By Neil Cotiaux, Guest Writer
Sociologists describe America’s Silent Generation – those raised during the Great Depression or World War II – as cautious and conformist. By contrast, the so-called Baby Boomers – those born between 1946 and 1964 – are considered to be individualistic and cause-driven. Such labels fail to account for seniors like Wayne County’s Bill Erdos, whose approach to life and work has borrowed traits from each demographic group as part of the Encore Generation.
Erdos, raised just outside Wooster, graduated from Kent State University with a bachelor’s degree in biology, married early, started a family and then slid into a comfortable career in advertising and marketing – a purely “income-driven” move, he recalled this year.
But Erdos felt something was missing from his day jobs, so he built a couple of houses on the side to give vent to his talent for construction.
Then, 10 years ago at the age of 63, Erdos decided it was time for his second act.
Building Wooster’s brand
While Erdos plied his trade in advertising, Wooster was slowly remaking itself into a more chic and trendy destination for out-of-towners.

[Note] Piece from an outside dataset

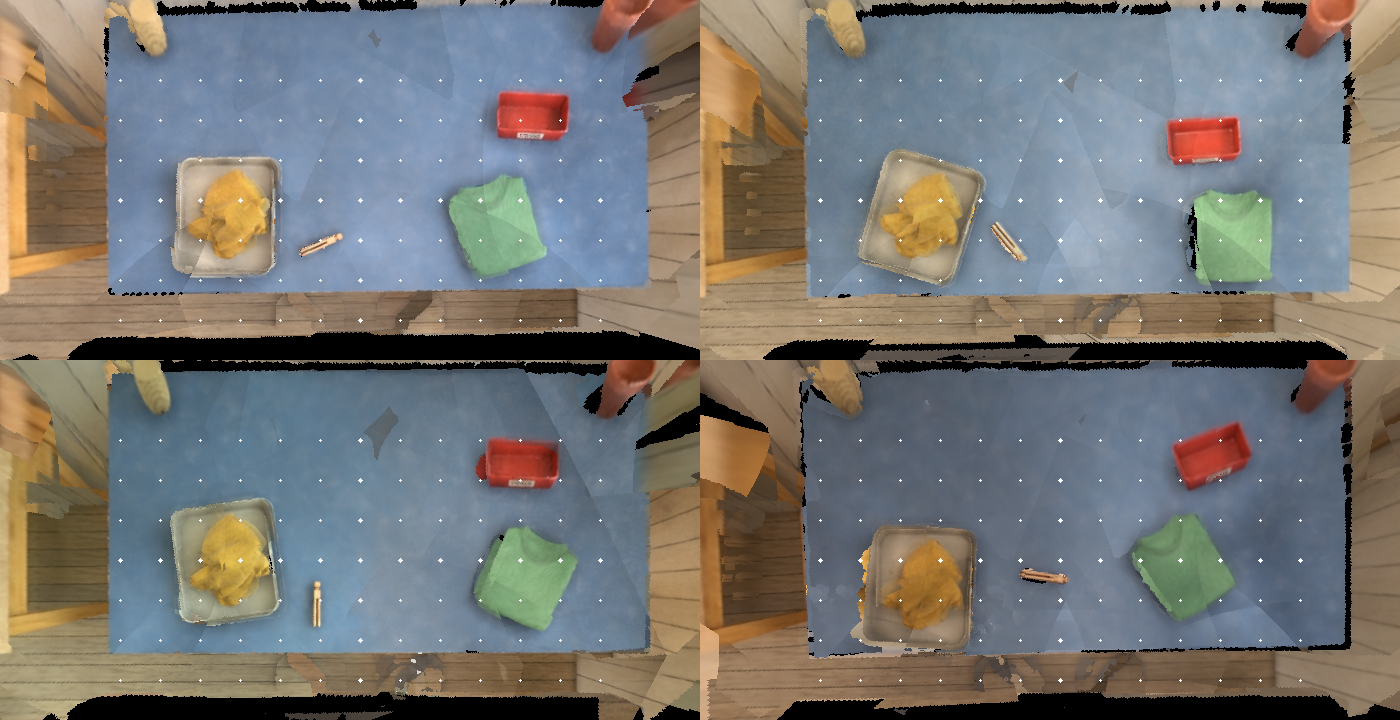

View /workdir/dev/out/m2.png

Twenty-five years ago, the city’s central business district suffered a 42 percent vacancy rate, largely as a result of outward expansion. Downtown Wooster had taken on a shopworn feel and lacked excitement. As executive director of the nonprofit community group, Main Street Wooster, Sandra Hull began enlisting the support of a network of civic leaders committed to change, including Wooster native and retired Goodyear CEO Stanley Gault. Wooster was on the road to renewal.
Energized by this accelerating revitalization, Erdos decided to take the plunge as a commercial developer and fully embrace his passion.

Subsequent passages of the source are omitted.